今天的冬至是北半球白昼最短的一天,按照惯例,它不是最冷的季节,大约半个月左右,也就是元旦过后,会遇到一年中最冷的天气。
只不过这几天气温降到了零下十摄氏度,相比不久前12月最暖和的冬日阳光,简直是两个天下。
我记得有人做过气候变化与中国历史上朝代更迭的相关性分析,结果确实很显著。 社会稳定的结构是原始的,可以说,具有自然的或强烈的自我保护本能,无论我们如何拟人化或拟人化,都无法改变其内在特征和基本运行逻辑。
只不过,当我们在安逸的生活中不自觉地告别看似危险的熵变结构时,看似持久的稳态结构,会成为遥远的蝴蝶会随着时间的流逝而摇晃的脆弱之地,而坍塌后的尘埃绝不是简单的提升,消耗长期积累的社会财富的巨大成本和预测未来的不祥代价, 当然,会让后世的人永远清醒,这是新的稳态结构的基础。
當然,當歷史成為我們的日常時候,我們就不能或無法沒有辯證法的幫助,這將讓我們即使看不到任何光明,也能自信地為光明作準備,只要我們的生命足夠長,我們的期待沒有悬念。
问题在于,我们的生命是有尽头的,无论我们在这个世界上经历了什么,我们最终都会成为一个路人,而我们离开后能够留下一些东西,是我们与这个世界长期、甚至永久联系的关键,而这只能通过我们的劳动来完成。
小时候,每年冬天都是人们聚集在一起修建农田建设的日子,寒冷的气候抵挡不住人们火热的心,正是在这个时候,协调集体预示着来年会有好收成。 如果我们站在整体上,无论个体是否离开,个体是否能亲手触摸到收获的果实,都不应影响我们实际的劳动努力,否则,我们只能一起挨饿、挨苦。
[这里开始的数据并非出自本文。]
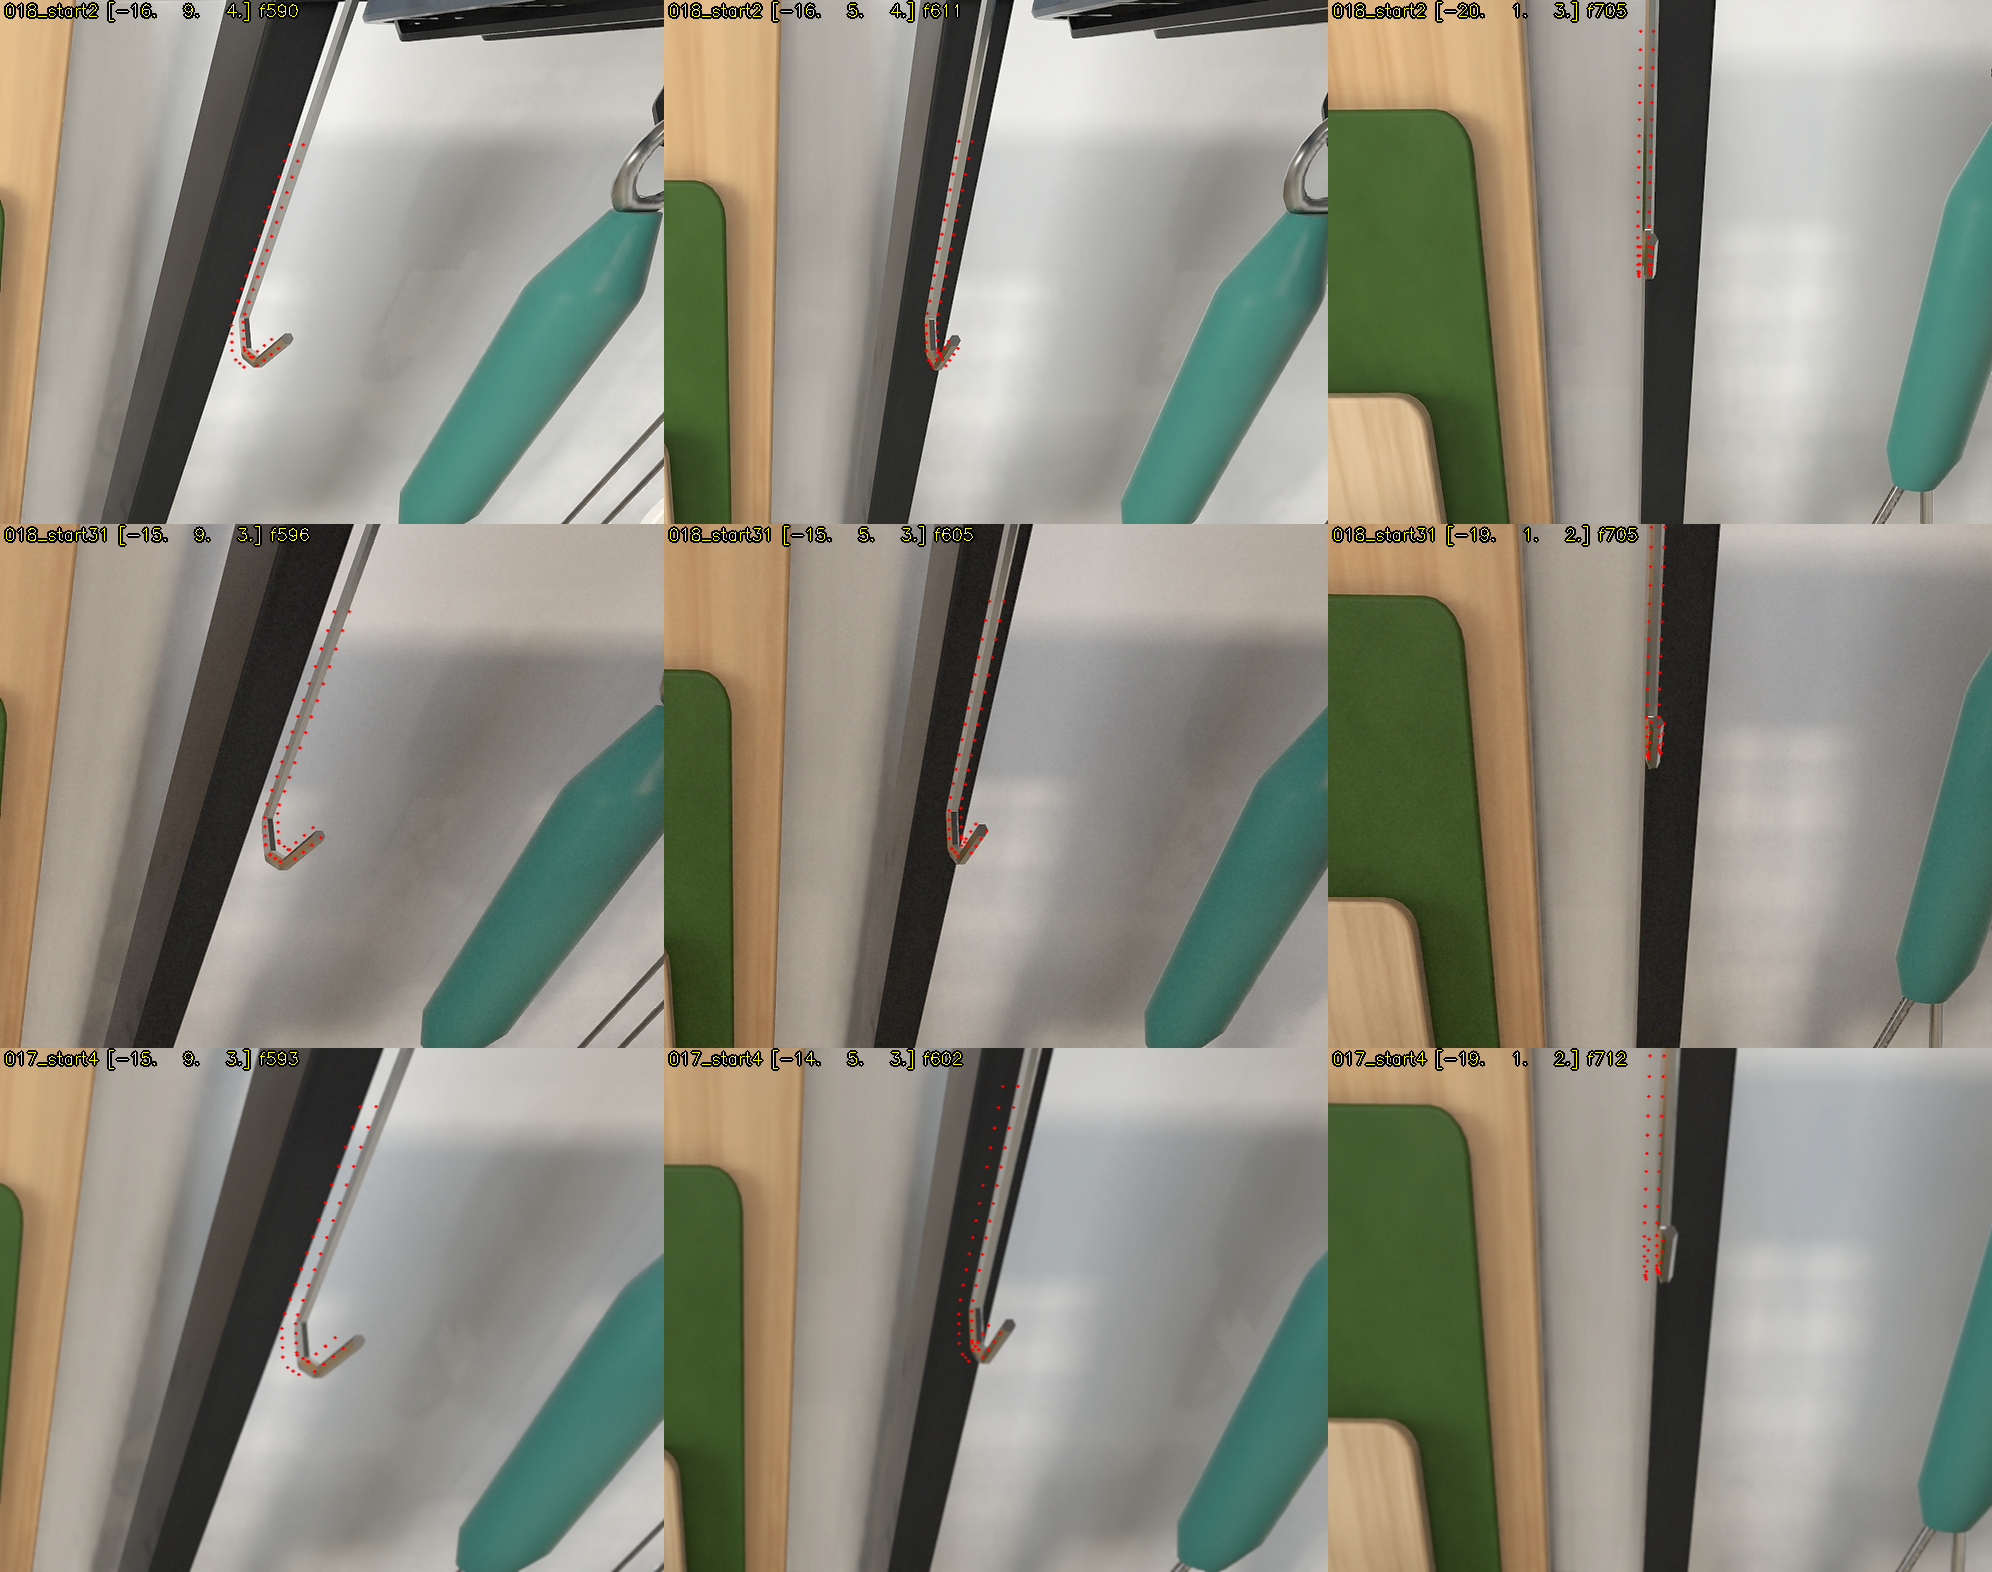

即使我们进入数字经济时代,劳动也是任何经济活动最重要的基础,但劳动成果与劳动者的距离会随着技术的进步而越来越远,在这个复杂而时滞的体系中,各组织之间的综合绩效差距往往被扭曲变形, 这可以看作是组织周期的根源,即使我们不能用现有的技术以低成本恢复它,但通过共同的价值观,我们可以找出它所包含的基本操作环境。
冬天来了,不管是好是坏,真诚的劳动者只需要调整自己的具体工作方式,保持自己的基本状态,盲目鲁莽是不可取的,也没有必要为冬麦担心,而我们之所以向往和赞美春天,就是因为我们能最大程度地体验万物的成长, 而人们在此期间的劳动,为这一切做准备的必要过程,当然也是不可或缺的环节。